Menurut Manager Marketing PT PPRO BIJB AD, Ridwan, Kawasan Rebana sudah sangat strategis, karena di apit oleh Pelabuhan Patimban dan Pelabuhan Cirebon. Tentu ini mampu meningkatkan pertumbuhan investasi, mengembangkan perekonomian kawasan, serta membuka lapangan kerja bagi rakyat sekitarnya.
Rencana pengembangan di Grand Kertajati Aerocity sendiri akan meliputi residensial, hotel, pusat perbelanjaan, perkantoran, rumah sakit, umrah haji center, financial center serta fasilitas penunjang lainnya. Ini menjadi kesempatan emas bagi investor untuk berinvestasi, karena memberikan keuntungan yang melimpah di masa depan.
Pembangunan infrastruktur yang terus di genjot, iming-iming kesejahteraan rakyat dengan membuka lapangan kerja yang banyak, nyatanya belum terbayangkan.
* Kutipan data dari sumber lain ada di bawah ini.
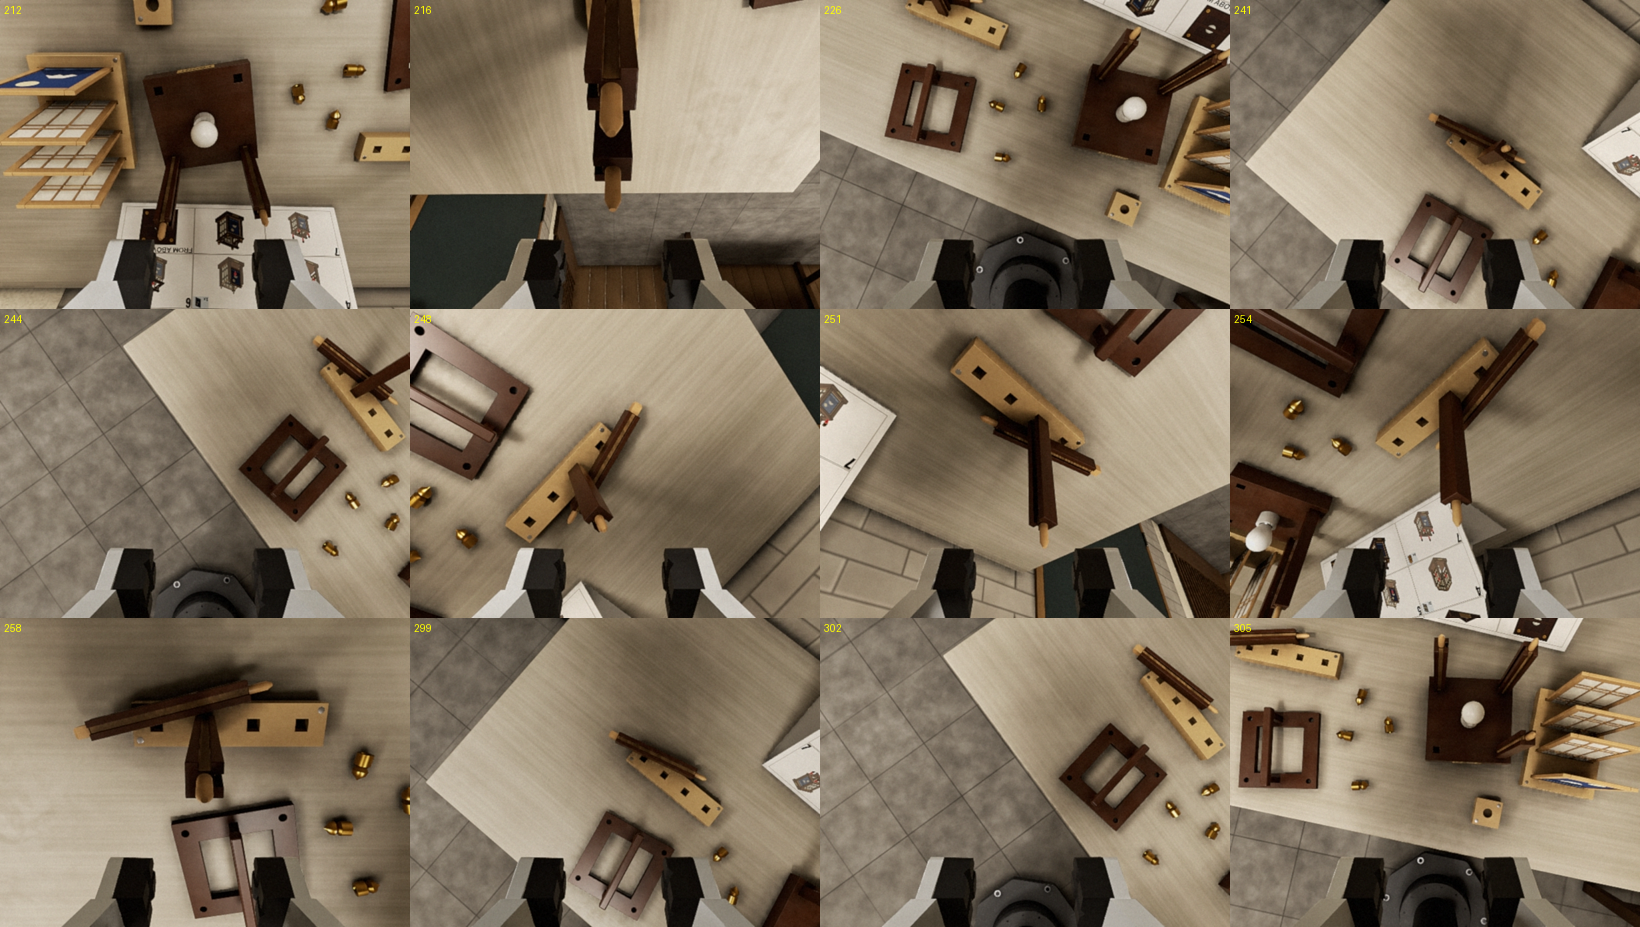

Tetapi yang ada mengutamakan investor asing daripada melayani rakyat.
Lantas, benarkah keberadaan investor dapat memberikan warna baru bagi Kertajati? Ataukah semakin menyulitkan rakyat dalam memenuhi kebutuhan dasarnya?
Tak Tentu Arah
Investasi memang menjadi andalan negeri ini dalam membangun infrastruktur yang seolah dapat mempercepat selesainya pembangunan, ternyata tak sesuai target.
Mengapa? Karena kemungkinan besar ada yang ingin di capai oleh investor terlebih dahulu, yaitu keuntungan materi dengan cara bekerja sama. Artinya, tidak ada ‘makan siang gratis’ dalam perkara tersebut.
Ya, narasi investasi untuk membuka lapangan pekerjaan menjadi mantra dalam sistem saat ini yang melahirkan aturan buatan manusia demi mengejar hawa nafsu, yaitu kekayaan materil. Posisi rakyat hanyalah menjadi penonton, bahkan bisa menjadi korban dari kerakusan penguasa dan investor (pengusaha).
Rakyat tak perlu takut dengan investasi karena keuntungan yang di dapat akan nampak jelas. Inilah slogan pamungkas pemerintah untuk meraih hati rakyat, demi memuaskan investor. Tentu ini menjadikan tujuan pembangunan bukan demi rakyat, tetapi demi kepentingan investor.
Menurut pakar ekonomi Dr. Arim Nasim, SE.,M.Si.,Ak.,CA, investasi di jadikan cara pengusaha dalam sistem demokasi untuk meraup keuntungan yang luar biasa dan di dapat dari pengelolaan sumber daya alam yang sejatinya untuk rakyat.
Akhirnya rakyat bukan menerima kesejahteraan, tetapi mendapatkan limbahnya, banjirnya ketika musim hujan atau dampak-dampak lain semisal pencemaran lingkungan. Keberadaan investasi pun menjadi tak tentu arah dalam melayani kesejahteraan rakyat, yang ada meniadakan fungsi penguasa sebagai pelayan rakyat.
Seharusnya penguasalah yang mengelola bandara, jalan tol, air, dan lain-lain. Yang terjadi malahan rakyat harus membayar mahal demi merasakan fasilitas yang ada. Sungguh ironis.
Jadi, investasi yang terjadi bukan untuk kesejahteraan rakyat secara keseluruhan, melainkan semakin mengokohkan hegemoni imvestor dalam menguasai sektor ekonomi dan pembangunan.
Investasi dalam Islam
Pakar ekonomi Dr. Arim Nasim, SE.,M.Si.,Ak.,CA menyebutkan, Islam membolehkan investasi dengan beberapa syarat.
Pertama, investasi yang berasal dari asing tidak boleh masuk dalam pengelolaan sumber daya alam milik umum, kebutuhan pokok rakyat, atau kebutuhan hidup orang banyak.
Kedua, tidak di perkenankan ada riba, baik bunga atau kontrak-kontrak yang bertentangan dengan syariat.
Ketiga, investasi asing tidak boleh menjadi sarana terciptanya penjajahan ekonomi, apalagi terciptanya monopoli ekonomi.
Dalam Islam untuk membangun infrastruktur menggunakan biaya dari baitul mal yang di dapatkan dari beberapa pos yang mana posisi penguasa menjadi pengatur segala aspek pelayan rakyat, dan bertanggung jawab untuk mengelola sumber daya alam demi kepentingan umum.